わざと凝視すれば目が合ったはずなのに、すぐに何事もなかったかのように逸らされた。


「言いたくねーならいいけど」
「いえ、大したことじゃないので…」
「つかその敬語やめれば?友達にまで敬語使ってっと早死にするぜ」
「え」
「…癖だなんて言わねーだろうな」
「え」


外でまで堅苦しいのは嫌なんだよ、と愚痴のように漏らした言葉の意味はわからない。でも、さっきの言葉はわかる。こんなにさらっと言われるとは思わなかったけれど。

いつの間にか立ち止まっていた私に藤くんは声をかけてくれたが、ぶっちゃけそれどころじゃない。そんなことどうでもいいのだ。


「おい、名字?」
「いいの?」
「…何が?」
「友達、なってもいいの?」


鞄の紐をぎゅっと握る。肩を並べていた藤くんは数歩前にいて、キョトンとした表情で私を見下ろしていた。それもすぐに顰め面に変わって、だんだん頬に赤みが差していく。釣られて私の頬もなんだか熱くなってきた気がする。
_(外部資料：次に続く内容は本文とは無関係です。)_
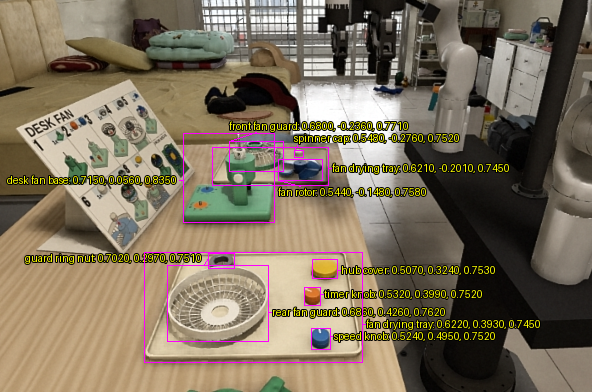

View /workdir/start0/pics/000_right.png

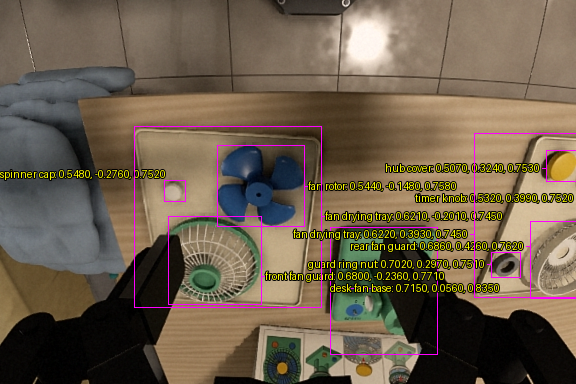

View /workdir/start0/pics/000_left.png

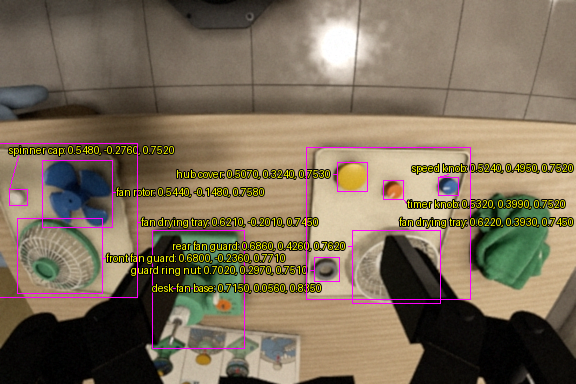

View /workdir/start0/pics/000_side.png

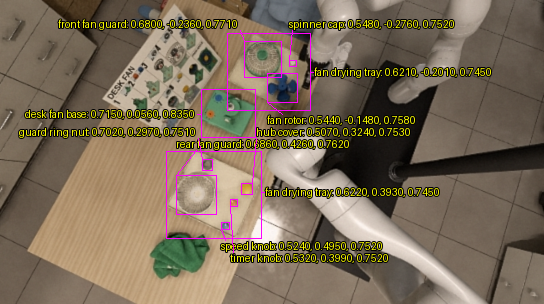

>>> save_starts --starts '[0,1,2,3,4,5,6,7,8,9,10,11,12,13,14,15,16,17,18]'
どうやら感情は感染するらしい。


「あのなぁ…そんなこっぱずかしいこと聞くなっての!つか、俺が一方的に友達だと勘違いしてたみてーだろ!やめろ!」


……藤くんって、頭を掻く姿もイケメンだ。
照れてる姿もイケメンだ。
言ってる事もイケメンだ。


「ごめん」
「…別に」
「でも嬉しい。藤くんとともだ…ふごっ」
「お前一回黙れっ…!」


ふゅみまへん。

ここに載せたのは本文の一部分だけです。